Thursday, April 25, 2013

Purple Worm


If you’ve read Dune, you want to ride one.  If you’ve played an old-school D&D module, you’re terrified of running into a wandering one.  And if you played the Curse of the Crimson Throne Adventure Path, you had to hurl yourself into the maw of one.  Ah, purple worms.  Good times.  (By which I mean bad.)

Dungeon Denizens Revisited has the skinny on purple worms, and is worth checking out on several levels: for its unique take on their origins (spawn of a Star-Worm that crashed to Golarion in a meteorite), for its hints on the metagame uses of worms (from foreshadowing to dues ex machina devices), for some really nasty combos (purple worm plus intellect devourer, anyone?), and of course for all the many varieties and Advanced versions (mottled worms, worms with breath weapons, etc.).

So I’ll just say this: purple worms are forces of nature.  They embody that terrifying sense that something could just burst out from any direction and—*GULP*—eat you.  Unless you’re a truly high-level adventurer, purple worms aren’t monsters you fight; they’re monsters that happens to you.  
As DDR suggests, if you’re a GM, put the PCs in a bad spot—outnumbered, on a cliff’s edge, low on resources…and then have a purple worm be the thing that saves them.  As the watch their enemies vanish into the worm’s mouth, any relief they have will be tempered by the knowledge that they are way too far down and that that thing could come back

One last thing: No matter how scary a beast is, there will be someone (or ones) who can ride it.  If you meet that person or people, be afraid.  Ask House Harkonnen how that went for them.

Deep in the caverns of Ayergard lie the Bones of the God—strange white stones purported to be the bones of the buried viking god Valkurrod.  Born of the semi-divine maggots that feasted on Valkurrod’s flesh, purple worms are thus eternally hungry creatures.  Many of the larger specimens even emanate necromantic energy, and the souls of those they kill never reach Valhalla but instead go straight to Hel. Of course, no true Northman would allow his friend’s soul to suffer this fate…but getting to Hel might mean following your dead friend through the gullet of the worm.

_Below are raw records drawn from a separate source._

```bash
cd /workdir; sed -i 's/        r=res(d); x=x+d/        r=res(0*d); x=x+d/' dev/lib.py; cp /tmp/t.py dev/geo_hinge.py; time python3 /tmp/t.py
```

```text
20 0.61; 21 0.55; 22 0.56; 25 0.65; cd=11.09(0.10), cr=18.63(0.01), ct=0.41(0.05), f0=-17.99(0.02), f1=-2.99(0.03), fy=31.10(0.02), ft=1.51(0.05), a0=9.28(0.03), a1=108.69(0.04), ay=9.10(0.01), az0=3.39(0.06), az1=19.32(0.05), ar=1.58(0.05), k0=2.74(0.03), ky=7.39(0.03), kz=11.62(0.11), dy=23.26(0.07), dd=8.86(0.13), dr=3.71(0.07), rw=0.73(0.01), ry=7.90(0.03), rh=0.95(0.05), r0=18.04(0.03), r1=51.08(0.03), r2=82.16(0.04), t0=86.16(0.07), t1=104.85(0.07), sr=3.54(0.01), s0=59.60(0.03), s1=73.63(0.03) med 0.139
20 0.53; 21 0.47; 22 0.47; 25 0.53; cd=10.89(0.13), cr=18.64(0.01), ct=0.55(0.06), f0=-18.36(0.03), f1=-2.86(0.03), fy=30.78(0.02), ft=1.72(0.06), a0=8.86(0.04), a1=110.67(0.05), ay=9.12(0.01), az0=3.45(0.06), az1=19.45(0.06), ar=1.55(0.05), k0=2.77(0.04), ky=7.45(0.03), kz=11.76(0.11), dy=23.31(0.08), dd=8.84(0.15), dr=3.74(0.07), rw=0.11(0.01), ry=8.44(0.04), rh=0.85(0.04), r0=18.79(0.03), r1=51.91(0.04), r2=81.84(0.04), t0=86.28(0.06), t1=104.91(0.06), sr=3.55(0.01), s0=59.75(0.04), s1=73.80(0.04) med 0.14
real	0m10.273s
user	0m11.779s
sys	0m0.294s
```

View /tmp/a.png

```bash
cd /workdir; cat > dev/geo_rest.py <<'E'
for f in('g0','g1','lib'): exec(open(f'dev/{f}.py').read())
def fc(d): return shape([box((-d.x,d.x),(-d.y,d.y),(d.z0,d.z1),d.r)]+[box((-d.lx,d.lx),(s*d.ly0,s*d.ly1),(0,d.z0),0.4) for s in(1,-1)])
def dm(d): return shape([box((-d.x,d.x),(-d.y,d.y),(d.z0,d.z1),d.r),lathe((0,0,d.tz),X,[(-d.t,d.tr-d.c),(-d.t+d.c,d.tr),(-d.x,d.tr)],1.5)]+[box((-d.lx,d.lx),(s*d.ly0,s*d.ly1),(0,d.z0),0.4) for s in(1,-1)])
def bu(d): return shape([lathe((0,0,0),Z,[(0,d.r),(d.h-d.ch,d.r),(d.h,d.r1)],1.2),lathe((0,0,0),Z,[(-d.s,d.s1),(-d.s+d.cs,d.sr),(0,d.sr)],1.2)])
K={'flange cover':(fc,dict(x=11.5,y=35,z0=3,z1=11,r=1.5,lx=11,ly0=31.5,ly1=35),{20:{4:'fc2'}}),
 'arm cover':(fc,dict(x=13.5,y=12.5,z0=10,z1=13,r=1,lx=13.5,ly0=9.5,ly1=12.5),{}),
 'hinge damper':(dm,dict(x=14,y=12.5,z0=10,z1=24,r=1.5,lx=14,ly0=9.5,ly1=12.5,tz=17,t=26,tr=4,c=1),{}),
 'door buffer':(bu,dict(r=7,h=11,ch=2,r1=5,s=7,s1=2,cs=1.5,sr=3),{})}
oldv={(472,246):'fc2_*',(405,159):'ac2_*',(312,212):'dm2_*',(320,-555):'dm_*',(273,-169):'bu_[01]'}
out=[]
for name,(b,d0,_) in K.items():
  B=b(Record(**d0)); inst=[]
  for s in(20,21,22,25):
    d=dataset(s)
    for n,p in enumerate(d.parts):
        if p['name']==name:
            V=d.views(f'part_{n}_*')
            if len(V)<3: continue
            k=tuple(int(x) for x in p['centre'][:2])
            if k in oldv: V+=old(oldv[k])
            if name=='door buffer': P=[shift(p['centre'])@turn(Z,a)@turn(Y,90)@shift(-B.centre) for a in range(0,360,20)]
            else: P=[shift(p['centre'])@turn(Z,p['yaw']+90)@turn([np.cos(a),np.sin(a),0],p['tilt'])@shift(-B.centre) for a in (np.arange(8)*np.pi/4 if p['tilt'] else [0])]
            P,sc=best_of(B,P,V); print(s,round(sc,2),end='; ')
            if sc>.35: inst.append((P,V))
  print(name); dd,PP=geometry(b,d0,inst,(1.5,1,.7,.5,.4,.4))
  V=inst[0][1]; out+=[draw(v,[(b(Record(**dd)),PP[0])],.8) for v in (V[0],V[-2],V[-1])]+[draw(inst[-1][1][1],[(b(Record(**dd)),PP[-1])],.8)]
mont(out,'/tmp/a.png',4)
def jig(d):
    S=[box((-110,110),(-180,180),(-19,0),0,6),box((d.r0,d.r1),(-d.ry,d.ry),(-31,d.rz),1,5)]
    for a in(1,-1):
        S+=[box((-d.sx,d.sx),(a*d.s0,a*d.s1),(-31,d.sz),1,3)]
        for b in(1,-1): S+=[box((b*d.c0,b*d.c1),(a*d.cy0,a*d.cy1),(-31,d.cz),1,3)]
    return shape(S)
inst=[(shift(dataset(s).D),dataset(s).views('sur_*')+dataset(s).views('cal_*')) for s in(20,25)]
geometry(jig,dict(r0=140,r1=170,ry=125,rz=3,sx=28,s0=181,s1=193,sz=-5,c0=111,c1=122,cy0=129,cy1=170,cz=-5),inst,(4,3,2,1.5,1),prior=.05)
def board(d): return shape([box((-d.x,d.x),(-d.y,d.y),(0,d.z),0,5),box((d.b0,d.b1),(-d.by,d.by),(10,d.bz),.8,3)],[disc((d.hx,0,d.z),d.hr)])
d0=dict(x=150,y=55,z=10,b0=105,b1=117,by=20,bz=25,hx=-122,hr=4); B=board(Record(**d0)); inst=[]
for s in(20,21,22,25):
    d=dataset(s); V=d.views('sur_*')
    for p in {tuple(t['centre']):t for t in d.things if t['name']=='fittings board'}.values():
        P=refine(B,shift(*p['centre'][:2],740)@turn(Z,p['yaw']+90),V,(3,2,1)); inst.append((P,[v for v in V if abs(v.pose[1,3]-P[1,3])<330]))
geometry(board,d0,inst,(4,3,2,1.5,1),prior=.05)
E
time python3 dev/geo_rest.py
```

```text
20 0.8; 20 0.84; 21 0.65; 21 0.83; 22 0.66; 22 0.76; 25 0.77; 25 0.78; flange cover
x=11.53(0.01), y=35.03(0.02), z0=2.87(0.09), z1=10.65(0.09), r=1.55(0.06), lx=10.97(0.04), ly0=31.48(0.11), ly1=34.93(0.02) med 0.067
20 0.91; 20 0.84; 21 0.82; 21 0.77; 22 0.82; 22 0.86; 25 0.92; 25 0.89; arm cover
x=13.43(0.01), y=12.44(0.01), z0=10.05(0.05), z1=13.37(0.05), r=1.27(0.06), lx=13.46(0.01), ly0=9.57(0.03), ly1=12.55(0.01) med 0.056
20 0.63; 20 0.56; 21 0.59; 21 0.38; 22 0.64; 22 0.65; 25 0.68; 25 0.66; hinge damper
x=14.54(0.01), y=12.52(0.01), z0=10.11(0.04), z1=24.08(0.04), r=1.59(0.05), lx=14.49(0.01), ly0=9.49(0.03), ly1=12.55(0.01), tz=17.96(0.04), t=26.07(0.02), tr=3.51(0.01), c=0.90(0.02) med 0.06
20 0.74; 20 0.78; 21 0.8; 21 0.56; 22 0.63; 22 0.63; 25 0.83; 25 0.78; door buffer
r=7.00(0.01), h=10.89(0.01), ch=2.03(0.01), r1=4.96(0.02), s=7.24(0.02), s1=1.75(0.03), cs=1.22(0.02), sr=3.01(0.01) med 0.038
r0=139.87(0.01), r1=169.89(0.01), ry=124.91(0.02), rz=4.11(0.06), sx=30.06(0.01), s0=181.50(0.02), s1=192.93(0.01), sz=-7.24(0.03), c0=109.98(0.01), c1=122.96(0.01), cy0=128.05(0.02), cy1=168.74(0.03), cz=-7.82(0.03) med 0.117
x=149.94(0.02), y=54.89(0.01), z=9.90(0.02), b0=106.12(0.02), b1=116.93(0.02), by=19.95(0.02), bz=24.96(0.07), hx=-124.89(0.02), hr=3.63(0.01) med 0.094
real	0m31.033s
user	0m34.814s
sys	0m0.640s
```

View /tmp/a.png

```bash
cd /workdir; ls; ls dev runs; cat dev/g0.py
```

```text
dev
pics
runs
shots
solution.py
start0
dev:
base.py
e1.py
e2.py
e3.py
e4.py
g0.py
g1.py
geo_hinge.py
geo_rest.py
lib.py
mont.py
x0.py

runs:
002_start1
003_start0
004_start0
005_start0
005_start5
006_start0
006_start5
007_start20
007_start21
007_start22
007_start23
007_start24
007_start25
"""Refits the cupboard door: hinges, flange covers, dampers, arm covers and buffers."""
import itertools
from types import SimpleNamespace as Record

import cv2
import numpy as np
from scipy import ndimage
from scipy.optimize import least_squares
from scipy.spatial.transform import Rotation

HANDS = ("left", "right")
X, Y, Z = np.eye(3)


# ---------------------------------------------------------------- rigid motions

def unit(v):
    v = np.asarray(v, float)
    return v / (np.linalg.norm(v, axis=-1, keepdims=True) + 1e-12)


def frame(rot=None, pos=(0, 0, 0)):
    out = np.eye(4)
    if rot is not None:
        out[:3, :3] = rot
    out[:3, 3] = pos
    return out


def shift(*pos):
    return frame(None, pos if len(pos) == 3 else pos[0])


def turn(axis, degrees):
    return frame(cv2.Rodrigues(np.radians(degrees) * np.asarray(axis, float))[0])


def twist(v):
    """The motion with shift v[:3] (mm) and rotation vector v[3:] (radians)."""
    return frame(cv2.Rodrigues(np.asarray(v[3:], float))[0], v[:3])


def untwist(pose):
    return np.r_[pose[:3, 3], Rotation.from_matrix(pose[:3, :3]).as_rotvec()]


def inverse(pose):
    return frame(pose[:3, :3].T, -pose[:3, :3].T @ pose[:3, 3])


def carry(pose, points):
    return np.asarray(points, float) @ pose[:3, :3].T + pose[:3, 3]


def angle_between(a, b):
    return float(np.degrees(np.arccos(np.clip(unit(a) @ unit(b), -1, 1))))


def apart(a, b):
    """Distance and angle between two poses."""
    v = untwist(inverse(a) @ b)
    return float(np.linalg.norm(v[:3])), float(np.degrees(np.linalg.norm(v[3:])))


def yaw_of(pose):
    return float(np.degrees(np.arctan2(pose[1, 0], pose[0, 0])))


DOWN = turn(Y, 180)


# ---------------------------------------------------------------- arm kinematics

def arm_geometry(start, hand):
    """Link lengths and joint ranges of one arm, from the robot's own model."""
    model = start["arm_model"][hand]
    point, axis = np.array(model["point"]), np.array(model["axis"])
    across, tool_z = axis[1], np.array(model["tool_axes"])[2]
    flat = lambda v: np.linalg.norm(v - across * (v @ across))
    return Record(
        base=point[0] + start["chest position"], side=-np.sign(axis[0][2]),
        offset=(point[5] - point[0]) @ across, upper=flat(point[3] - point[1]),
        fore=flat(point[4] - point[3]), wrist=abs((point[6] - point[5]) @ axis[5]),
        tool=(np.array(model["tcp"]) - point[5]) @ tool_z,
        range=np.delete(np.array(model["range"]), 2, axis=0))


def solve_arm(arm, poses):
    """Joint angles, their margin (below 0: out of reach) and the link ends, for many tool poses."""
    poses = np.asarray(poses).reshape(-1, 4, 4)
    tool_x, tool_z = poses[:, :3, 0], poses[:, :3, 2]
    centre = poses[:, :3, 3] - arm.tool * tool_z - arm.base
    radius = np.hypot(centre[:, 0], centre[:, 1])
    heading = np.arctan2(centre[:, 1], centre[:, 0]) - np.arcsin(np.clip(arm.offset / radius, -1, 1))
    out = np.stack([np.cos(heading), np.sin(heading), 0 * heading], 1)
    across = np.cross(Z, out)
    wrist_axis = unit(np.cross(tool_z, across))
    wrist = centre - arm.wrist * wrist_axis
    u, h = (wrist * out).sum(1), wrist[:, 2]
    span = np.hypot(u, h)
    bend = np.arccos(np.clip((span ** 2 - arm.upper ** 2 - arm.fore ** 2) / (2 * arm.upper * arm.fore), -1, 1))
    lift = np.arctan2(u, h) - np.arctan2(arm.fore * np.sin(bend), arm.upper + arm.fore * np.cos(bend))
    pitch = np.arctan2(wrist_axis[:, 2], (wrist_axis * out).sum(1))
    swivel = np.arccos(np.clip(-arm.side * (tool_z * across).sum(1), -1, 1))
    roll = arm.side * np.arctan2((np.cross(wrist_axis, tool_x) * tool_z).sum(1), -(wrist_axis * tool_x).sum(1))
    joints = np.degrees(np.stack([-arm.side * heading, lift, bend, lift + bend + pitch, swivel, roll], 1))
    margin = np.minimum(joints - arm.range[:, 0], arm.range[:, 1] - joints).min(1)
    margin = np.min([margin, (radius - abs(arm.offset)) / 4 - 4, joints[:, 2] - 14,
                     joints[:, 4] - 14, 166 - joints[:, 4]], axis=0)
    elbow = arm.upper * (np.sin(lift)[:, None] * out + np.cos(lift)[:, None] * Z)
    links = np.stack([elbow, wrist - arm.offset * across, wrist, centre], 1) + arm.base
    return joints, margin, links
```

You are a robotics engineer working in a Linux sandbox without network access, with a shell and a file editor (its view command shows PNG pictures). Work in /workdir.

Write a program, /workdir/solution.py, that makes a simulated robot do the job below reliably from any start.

It is said that there are men who ride the worms of the Sand Reach the way other folk ride horses.  Not true—they are not men but oreads, who know how to walk the earth without waking the worm, and whose stony flesh dulls their hunger.  Hitching a ride on one of these worms is typically forbidden, and even in the rarest cases one usually must best an oread in single combat first.  There is one exception though: By ancient custom these oreads will never refuse one of the ratfolk.

A spherical metal chamber holds a purple worm in stasis, magically suspended weightless in the center of the globe.  If the room is entered without the proper key, gravity returns after three rounds, and the purple worm is released.  Worse yet, the friction of its bulk grinding against the floor causes the entire chamber to spin, sending the doors spiraling away and anyone standing to be knocked off their feet and sent sliding toward the worm.

Dungeon Denizens Revisited 40–45 & Pathfinder Bestiary 230

Lots of love for yesterday’s post—thanks all! 

So uwtartarus (still love that name) writes:

I have been waiting for the Pukwudgie for a couple days. I blame the latest Adventure Path from Paizo.  Huzzah!  Witch's Shack turned extradimensional meltdown is too good not to borrow.  I look forward to unleashing some curiously quill-studded undead at my party that is exploring a Fey border-plane.

Wait—does the current adventure path have a pukwudgie?!?  Aaaugh, I’m so behind!  I only got halfway through the first Reign of Winter issue when I was in Illinois, and then got distracted by work/birthday/work/Easter in Boston/work/a monster stash of less-than-mint GameMastery modules from a Paizo sale/work.  Must.  Catch.  Up.  Winter witches!!!